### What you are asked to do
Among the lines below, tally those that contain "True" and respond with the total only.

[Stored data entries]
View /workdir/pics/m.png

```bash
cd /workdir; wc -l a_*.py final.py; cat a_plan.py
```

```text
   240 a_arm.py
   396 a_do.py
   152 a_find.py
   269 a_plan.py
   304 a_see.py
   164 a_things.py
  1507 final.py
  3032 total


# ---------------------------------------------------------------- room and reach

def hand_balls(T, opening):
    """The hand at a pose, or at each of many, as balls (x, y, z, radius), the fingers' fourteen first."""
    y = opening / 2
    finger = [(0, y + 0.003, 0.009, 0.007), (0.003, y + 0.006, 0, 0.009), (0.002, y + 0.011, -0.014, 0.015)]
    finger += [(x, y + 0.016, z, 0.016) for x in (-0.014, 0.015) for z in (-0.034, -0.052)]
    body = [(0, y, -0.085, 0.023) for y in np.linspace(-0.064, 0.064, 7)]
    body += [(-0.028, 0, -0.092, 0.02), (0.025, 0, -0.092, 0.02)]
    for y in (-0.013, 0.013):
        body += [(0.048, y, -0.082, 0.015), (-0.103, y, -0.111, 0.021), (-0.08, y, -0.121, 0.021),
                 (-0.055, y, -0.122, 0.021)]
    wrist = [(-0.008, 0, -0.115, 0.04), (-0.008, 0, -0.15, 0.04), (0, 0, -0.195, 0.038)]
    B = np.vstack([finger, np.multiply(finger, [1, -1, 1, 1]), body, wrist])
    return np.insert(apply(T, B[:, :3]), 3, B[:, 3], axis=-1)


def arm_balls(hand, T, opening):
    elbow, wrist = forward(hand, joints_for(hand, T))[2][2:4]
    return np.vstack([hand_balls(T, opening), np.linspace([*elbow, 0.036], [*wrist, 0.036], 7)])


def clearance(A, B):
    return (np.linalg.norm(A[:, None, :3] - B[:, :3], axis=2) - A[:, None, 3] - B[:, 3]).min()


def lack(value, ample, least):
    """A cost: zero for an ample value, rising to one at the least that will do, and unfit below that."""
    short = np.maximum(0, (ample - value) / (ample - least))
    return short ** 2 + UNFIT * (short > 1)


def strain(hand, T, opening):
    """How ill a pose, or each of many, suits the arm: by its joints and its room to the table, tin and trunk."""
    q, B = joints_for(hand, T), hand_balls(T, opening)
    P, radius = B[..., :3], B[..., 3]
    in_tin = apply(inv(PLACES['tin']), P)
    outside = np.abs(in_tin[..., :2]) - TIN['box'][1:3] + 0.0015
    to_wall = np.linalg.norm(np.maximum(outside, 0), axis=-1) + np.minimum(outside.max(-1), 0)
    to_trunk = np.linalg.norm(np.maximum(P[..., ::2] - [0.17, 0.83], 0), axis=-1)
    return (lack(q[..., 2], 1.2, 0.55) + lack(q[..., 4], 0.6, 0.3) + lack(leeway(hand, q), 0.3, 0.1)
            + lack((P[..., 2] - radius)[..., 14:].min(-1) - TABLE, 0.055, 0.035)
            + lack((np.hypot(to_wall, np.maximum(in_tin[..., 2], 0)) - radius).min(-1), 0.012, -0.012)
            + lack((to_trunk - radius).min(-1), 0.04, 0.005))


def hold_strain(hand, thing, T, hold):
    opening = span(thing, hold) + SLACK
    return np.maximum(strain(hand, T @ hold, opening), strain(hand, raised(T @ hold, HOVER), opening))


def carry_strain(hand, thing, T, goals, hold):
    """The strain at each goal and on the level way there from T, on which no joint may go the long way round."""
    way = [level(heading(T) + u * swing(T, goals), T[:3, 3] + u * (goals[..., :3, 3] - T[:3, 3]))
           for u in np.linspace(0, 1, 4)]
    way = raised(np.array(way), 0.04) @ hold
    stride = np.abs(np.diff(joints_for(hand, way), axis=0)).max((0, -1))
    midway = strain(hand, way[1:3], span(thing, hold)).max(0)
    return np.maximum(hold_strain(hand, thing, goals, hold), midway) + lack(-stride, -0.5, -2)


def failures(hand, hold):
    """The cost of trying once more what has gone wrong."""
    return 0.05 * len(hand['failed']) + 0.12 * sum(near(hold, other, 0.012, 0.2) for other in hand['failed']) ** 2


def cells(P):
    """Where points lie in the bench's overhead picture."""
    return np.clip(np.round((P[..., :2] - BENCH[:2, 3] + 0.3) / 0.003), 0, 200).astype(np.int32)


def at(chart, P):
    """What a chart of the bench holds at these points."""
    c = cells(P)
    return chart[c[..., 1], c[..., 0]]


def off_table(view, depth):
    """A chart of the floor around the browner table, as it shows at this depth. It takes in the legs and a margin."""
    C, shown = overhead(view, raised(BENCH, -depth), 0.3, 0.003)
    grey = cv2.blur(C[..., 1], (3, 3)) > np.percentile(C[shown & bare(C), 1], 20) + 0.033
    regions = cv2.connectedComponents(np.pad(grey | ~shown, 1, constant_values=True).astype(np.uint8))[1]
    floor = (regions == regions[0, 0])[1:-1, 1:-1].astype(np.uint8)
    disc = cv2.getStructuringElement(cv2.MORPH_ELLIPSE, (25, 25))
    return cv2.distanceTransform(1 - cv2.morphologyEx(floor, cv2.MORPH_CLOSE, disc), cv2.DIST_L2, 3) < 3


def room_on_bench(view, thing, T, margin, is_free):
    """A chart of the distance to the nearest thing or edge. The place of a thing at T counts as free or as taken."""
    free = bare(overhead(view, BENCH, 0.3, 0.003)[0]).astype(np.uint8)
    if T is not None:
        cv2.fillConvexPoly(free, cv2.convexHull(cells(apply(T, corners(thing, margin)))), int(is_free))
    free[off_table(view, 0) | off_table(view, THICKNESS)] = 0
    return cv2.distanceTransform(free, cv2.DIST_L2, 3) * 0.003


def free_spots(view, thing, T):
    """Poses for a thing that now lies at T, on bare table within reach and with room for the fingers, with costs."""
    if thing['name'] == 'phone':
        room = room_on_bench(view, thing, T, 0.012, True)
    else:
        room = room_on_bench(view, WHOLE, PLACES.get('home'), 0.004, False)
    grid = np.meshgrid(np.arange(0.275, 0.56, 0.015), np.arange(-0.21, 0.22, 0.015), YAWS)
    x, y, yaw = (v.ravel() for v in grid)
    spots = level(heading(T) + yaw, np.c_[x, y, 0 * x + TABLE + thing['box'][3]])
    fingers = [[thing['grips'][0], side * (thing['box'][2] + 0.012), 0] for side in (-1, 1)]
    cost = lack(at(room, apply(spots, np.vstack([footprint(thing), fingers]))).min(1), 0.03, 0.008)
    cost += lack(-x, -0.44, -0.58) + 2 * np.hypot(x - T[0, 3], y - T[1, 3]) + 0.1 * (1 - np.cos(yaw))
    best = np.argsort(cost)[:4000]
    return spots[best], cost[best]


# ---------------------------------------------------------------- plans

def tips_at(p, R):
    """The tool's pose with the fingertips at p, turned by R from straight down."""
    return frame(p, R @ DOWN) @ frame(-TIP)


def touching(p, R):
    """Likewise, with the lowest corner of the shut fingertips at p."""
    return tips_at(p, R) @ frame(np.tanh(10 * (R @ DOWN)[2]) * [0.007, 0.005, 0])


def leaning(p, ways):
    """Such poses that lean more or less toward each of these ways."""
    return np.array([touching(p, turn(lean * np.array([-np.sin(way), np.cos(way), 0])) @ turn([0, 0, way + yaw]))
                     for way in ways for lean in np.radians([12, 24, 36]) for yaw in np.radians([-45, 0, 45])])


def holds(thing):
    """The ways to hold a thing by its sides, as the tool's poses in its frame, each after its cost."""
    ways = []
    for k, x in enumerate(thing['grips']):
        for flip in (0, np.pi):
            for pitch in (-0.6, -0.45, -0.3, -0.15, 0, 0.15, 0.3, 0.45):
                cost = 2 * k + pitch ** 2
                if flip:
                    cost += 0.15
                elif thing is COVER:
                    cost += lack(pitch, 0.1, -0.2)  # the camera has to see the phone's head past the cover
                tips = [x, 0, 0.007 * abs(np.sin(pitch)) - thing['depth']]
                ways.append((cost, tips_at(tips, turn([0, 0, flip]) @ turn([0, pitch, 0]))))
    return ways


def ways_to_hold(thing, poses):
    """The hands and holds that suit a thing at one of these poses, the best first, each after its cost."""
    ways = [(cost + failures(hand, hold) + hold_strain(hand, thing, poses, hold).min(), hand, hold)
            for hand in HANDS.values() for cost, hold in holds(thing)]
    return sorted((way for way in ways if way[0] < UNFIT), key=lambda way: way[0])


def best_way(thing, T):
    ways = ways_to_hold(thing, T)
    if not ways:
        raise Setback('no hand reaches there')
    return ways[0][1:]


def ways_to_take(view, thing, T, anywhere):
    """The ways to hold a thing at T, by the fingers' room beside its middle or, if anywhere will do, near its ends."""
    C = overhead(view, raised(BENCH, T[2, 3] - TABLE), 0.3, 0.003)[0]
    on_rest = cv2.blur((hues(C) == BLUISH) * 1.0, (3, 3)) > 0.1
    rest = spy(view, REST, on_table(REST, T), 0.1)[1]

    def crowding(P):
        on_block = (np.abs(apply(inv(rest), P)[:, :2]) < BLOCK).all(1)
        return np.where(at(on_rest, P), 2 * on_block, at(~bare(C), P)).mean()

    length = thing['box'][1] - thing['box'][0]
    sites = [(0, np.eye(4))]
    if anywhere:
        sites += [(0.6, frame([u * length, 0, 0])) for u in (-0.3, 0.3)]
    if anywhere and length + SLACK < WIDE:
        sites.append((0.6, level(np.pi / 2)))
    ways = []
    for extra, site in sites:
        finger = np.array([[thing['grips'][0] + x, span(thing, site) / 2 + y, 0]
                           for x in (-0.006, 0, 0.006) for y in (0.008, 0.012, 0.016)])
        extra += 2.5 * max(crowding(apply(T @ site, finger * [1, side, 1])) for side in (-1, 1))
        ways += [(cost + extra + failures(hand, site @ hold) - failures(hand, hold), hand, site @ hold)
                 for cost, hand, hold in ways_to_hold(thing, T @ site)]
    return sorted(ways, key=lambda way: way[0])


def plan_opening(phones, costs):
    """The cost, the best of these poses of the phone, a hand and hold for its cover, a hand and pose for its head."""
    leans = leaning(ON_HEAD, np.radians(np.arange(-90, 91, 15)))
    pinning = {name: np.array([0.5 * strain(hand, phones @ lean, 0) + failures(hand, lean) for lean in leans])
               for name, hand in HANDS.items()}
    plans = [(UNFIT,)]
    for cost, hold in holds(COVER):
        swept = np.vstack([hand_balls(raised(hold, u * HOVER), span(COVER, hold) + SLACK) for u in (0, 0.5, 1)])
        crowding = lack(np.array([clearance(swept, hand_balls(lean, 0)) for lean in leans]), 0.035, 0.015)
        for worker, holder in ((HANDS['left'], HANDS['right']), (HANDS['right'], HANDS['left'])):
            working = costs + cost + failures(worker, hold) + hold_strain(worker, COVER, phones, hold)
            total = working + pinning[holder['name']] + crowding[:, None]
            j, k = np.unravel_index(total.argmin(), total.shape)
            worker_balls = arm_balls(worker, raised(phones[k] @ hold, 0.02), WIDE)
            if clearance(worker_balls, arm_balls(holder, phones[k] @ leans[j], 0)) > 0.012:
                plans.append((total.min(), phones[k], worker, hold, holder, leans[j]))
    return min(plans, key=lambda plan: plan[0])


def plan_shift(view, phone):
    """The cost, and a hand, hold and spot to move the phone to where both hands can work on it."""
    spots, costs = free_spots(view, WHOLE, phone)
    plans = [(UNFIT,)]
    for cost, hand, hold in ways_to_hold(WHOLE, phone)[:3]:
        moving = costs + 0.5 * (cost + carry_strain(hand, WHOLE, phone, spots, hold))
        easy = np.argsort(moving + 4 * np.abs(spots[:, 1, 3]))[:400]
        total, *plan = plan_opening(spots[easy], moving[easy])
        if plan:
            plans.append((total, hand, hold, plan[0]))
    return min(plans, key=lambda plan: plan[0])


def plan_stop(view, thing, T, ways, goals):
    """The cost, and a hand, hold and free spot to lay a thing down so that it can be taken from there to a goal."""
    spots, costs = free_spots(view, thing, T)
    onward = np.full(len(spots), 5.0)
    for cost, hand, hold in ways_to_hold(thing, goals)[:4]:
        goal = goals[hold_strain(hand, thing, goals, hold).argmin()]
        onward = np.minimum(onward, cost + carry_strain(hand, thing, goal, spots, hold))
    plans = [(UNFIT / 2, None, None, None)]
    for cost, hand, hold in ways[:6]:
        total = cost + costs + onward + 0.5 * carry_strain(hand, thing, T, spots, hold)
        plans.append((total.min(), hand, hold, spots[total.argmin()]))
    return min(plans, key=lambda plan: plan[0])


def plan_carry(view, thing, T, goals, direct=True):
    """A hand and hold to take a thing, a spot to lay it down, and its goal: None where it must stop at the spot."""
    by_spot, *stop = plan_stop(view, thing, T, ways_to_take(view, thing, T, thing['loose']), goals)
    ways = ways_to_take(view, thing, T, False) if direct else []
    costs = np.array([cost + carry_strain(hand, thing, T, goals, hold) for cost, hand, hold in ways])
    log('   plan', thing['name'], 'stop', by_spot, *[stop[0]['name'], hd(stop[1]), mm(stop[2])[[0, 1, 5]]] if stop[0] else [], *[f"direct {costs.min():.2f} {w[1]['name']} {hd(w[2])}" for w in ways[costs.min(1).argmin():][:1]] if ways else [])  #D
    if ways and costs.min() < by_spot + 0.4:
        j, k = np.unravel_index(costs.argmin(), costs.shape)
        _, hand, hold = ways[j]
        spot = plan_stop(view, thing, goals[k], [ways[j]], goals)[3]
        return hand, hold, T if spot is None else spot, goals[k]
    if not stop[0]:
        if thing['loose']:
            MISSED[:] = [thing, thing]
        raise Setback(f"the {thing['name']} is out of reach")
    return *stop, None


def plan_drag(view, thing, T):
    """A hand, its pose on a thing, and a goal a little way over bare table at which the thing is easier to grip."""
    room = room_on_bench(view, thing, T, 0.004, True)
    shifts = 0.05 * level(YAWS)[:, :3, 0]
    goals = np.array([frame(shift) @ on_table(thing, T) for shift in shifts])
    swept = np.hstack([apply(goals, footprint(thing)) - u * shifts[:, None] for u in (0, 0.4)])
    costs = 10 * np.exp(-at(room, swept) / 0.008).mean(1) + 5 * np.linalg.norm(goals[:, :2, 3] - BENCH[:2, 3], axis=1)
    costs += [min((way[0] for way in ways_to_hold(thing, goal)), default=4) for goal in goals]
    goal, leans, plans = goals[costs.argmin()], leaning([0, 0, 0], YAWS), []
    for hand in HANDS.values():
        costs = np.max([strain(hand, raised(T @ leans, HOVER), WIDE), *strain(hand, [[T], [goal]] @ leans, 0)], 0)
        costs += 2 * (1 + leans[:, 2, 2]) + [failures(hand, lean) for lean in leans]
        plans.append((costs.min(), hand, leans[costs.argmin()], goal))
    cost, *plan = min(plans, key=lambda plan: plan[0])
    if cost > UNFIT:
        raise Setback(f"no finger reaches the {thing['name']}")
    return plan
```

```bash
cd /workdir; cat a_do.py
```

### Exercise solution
4